Loneliness is the leprosy of modern society.
– Mother Theresa
I have noticed a significant rise in a general sense of detachment from society as an underlying cause of depression for many of the people I work with. While this trend seems to be consistent across gender and cultural lines, I would say that one age range is most at risk. Those currently in their late teens to early thirties are most likely to identify with these symptoms. One factor they share without fail is a glaring disparity between online communication and face to face communication with family, friends, or even coworkers. Often times when the hours spent per week are calculated the difference will be 9:1 or more in favor of remote relationships. Is it any wonder that we feel disconnected when we don’t actually connect with others?
A great deal of research has been done on physical touch and its effects on emotional health. Neurotransmitters like oxytocin and glucocorticoids are released when people share a physical connection.

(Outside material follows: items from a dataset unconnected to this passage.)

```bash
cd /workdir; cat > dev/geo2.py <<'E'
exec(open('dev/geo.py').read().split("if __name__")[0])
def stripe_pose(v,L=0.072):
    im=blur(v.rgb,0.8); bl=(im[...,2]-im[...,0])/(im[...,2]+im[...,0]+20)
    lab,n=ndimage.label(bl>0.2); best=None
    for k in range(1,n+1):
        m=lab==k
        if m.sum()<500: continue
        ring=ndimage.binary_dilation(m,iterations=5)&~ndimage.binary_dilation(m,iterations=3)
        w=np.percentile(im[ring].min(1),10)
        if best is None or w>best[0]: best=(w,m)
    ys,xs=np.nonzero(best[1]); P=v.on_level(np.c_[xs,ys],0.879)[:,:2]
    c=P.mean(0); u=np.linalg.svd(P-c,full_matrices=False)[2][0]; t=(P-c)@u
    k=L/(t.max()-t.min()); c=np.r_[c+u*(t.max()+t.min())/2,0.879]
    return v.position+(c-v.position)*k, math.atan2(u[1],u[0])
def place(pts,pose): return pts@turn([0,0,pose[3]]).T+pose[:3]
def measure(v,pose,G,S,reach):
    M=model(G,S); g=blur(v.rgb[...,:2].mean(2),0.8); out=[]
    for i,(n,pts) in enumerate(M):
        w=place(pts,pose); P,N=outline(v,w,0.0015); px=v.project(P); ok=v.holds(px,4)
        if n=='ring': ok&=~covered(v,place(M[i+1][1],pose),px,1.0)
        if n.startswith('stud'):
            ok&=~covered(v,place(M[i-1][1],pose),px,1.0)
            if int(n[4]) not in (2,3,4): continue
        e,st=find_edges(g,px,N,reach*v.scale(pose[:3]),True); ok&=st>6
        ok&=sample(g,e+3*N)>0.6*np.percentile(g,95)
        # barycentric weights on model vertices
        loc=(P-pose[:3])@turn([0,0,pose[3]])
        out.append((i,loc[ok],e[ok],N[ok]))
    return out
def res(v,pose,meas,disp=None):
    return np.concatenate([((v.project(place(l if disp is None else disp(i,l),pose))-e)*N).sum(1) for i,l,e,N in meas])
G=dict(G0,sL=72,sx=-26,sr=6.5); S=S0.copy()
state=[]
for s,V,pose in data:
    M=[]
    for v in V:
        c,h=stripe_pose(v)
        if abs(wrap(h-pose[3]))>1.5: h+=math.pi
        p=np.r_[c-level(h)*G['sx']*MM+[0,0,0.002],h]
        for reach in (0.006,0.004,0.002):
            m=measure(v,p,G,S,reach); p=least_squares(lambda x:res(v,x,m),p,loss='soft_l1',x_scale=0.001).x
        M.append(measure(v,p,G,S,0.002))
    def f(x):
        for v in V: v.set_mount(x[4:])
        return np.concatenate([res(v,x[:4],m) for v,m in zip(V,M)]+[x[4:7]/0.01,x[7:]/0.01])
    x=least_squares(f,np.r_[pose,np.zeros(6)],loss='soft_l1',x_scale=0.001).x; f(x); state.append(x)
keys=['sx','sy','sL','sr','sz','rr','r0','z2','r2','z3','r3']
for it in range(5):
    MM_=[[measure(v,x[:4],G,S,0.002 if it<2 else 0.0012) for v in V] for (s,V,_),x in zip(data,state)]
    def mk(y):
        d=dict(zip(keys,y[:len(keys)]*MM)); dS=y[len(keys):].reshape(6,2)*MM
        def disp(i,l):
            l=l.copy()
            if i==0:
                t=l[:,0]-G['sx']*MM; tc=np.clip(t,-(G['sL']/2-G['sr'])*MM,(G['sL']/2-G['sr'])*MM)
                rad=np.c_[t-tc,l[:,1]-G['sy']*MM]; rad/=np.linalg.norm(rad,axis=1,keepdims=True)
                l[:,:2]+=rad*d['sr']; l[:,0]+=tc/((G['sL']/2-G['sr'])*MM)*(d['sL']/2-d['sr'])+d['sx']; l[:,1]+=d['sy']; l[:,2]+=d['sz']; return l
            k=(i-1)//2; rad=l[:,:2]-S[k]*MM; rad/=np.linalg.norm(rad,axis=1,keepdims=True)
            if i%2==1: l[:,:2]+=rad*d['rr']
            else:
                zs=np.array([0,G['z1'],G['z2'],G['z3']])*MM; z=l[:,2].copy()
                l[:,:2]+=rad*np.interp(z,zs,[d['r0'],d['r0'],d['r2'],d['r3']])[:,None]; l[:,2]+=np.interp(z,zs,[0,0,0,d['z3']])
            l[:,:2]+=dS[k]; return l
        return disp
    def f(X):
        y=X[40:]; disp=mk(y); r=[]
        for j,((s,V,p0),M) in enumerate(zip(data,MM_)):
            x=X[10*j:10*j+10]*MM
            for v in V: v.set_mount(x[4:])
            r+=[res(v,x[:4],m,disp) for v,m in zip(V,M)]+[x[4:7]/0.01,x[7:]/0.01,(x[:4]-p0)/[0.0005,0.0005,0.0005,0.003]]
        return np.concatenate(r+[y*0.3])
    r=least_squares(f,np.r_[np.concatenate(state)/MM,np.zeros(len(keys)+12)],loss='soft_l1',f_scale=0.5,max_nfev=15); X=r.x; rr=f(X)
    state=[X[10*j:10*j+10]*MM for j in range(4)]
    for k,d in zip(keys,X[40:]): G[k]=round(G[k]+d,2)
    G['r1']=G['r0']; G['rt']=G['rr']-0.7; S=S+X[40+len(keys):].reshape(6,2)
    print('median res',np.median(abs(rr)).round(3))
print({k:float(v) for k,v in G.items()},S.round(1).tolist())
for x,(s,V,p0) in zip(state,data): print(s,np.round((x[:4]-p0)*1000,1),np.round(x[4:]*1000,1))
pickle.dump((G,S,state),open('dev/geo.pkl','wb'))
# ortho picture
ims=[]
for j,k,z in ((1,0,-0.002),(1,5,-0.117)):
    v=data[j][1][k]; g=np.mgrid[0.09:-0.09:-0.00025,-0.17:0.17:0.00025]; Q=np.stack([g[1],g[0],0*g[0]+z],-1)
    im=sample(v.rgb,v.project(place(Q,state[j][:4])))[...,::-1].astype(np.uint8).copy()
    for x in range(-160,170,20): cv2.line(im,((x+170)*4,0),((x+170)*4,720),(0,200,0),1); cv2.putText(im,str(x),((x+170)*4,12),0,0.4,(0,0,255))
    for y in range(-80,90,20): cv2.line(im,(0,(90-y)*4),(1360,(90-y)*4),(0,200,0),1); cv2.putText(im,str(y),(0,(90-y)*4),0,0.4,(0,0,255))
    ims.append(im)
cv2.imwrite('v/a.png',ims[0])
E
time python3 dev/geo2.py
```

Shaking hands and hugging hello/goodbye, a platonic kiss between friends or a more passionate kiss between partners, even a literal pat on the back between coworkers for a job well done can bring on these chemicals that help us to feel a sense of wellbeing and connection. We first experience this as infants when we are held and comforted by our parents. While infants tend to need much more physical contact than adults, the need is present in all people throughout the lifespan. You can certainly maintain friendships, share thoughts and ideas, and generally keep in touch with others online, but you cannot simulate the positive effect of touch.
One man identified this issue and decided to reach out to others in his community by hugging complete strangers. While this may sound a bit odd the overwhelming positive response to his idea would seem to confirm that our need to feel connected to others can override the social pressure to keep to ourselves. For more information on one man’s work to cure loneliness please visit the link below.
While I don’t think the majority of people (myself included) want their physical touch needs met by strangers on the sidewalk, we can’t deny the positive effects of close IRL relationships. We also can’t deny the correlation between the lack of in person connection to loneliness, and ultimately depression.
The most common reasons given by young adults for avoiding personal relationship building are (a) anxiety over initiating the process of establishing personal relationships, and (b) not knowing the “how to” of getting the process started. This is where conversational counseling can help. Rather than clinical therapy with a full blown anxiety diagnosis, I recommend counseling with an informal style to discuss concerns, address common issues, and learn approaches to relationship building that will encourage confidence. If you, or someone you care for, is struggling in this area you may want to consider a bit of counseling to help make the move towards building personal relationships, and improving overall mental health.